Отец издал тяжкий звук — грай седовласой граи, проигравшей годичную эксплуатацию ока. А сверху, с балюстрады радостно заурчало, — как тараторящий из-за царскосельской ширмы потёмкинский крестник Дидерот на любостяжательную до послетрапезных любомудрских утех Катерину. Но Алексей Петрович уже вырыдал дневной резервуар сострадания. Лишь рдела от стыда покатая щека аппарата, с которым он шалил пламенем демона телефоникуса: набравши для вящего правдоподобия свой парижский номер, и благосклонно выслушавши донесения альта автоответчика, он повторил перед Петром Алексеевичем давешний диалог, намеренно удревляя свой немецкий, усугубляя его до старогерманского, вплоть до вышагивания длиннопалой ступнёй по заощрённому клинку ираарийского произношения, лингвистическим нюхом своим распознавая его верность, будто чутьём выжигая тавро, да дико злорадствуя внезапности импровизации — такую иной Святополк ангельской рати, Эратой доселе брезговавший, позволяет себе в одиночестве, лишь клавишам доверяя утаённое от с мой мужички из Муз.
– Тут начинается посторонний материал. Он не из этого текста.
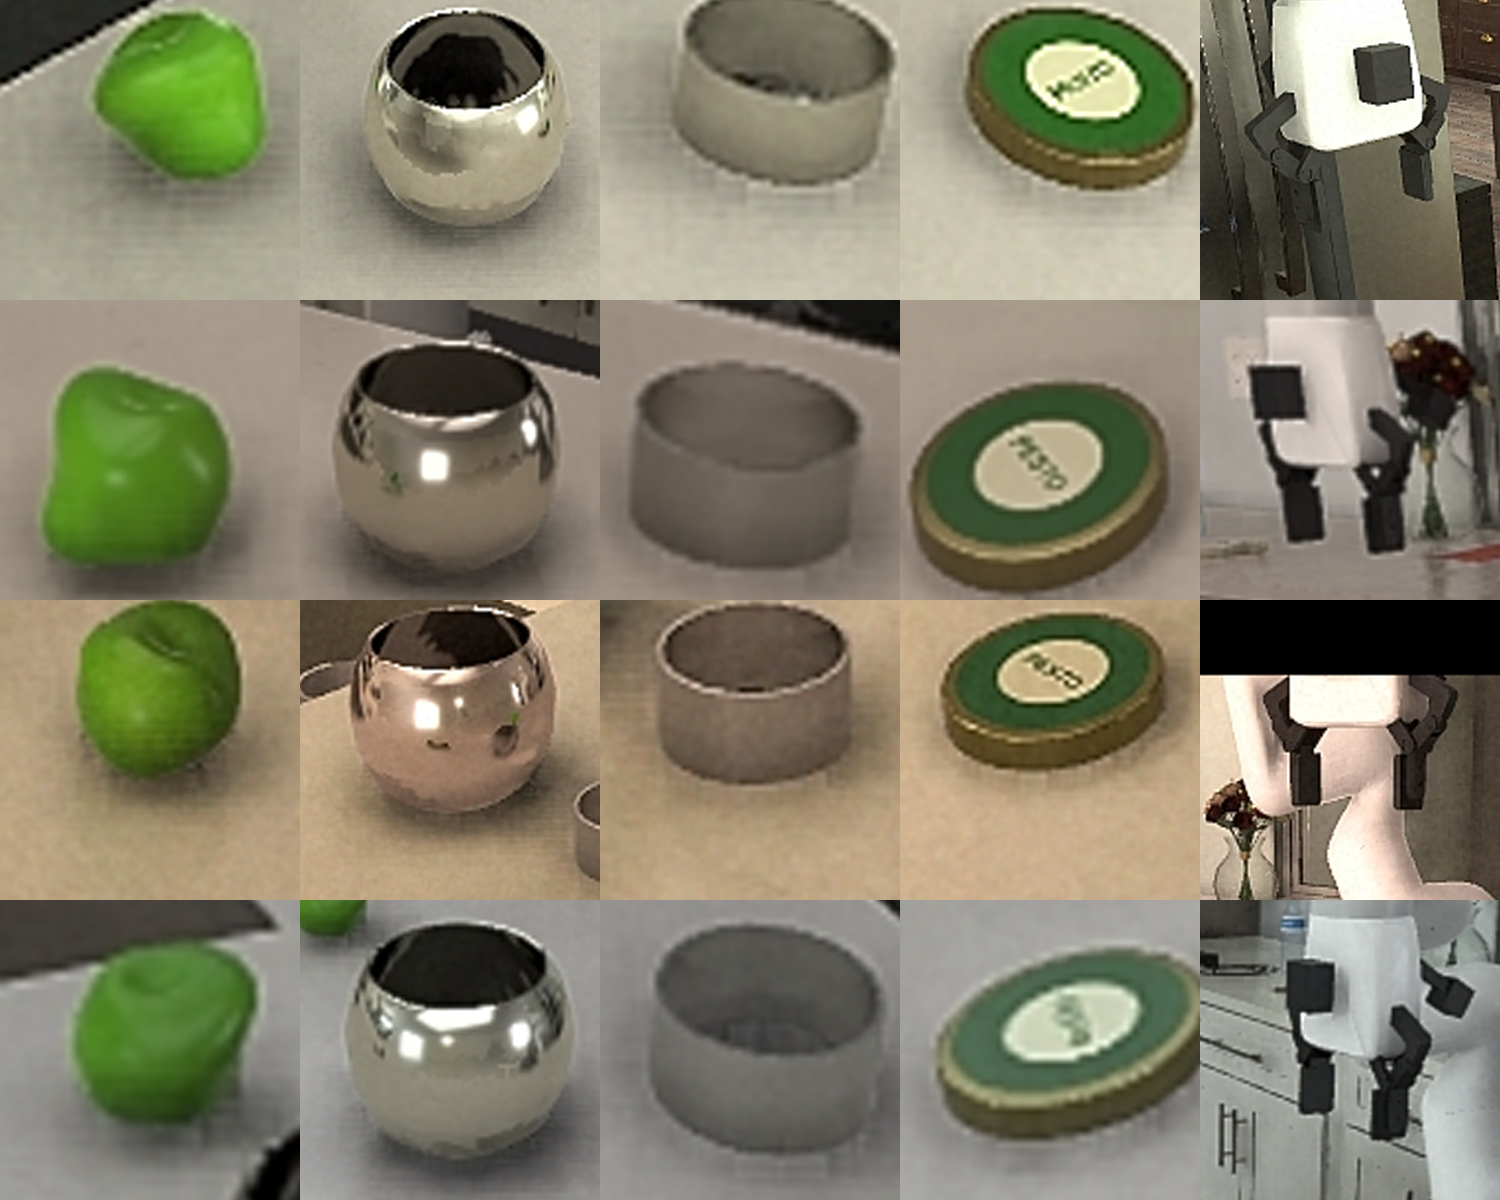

Алексей Петрович грохнул внезапно треснувшей трубкой; огрел часы, надеясь вытряхнуть из них отлынивающего от родительских обязанностей Кроноса. С гулким, себя самоё нагоняющим эхом, он поставил опустевшую коробочку, как раку чуждого святого, откуда мигом, будто только и ждала воли, вылилась змейка жёлтого, почти балтического песка; ощутил мягкий, светло-салатового колорита, прыжок на канапе; взялся за лезвия; наконец решился взглянуть на отца. Было нечто родное в посадке Петра Алексеевича: растопыривши жирные локти, он по-бабьи упёрся левым скользким запястьем в скулу, а на лбу, вплоть до самого волосяного жалона, рдели ровные радужные полосы, начиная от багровой, проходя через идеально красную (из водки и дубовой коры полученную), и завершаясь бледно-фиолетовой, — не чета яркой его разновидности, подрумяненной негритянке! — цвета горной мартовской слякоти: такую, выдохнувши головастое облако, замешивает гранатовыми копытами, доводя её до требуемой окраски, коренастая сильсовская лошадка, рысцой влачащая порожний, намедни сменивший полозья на колёса, фаэтон.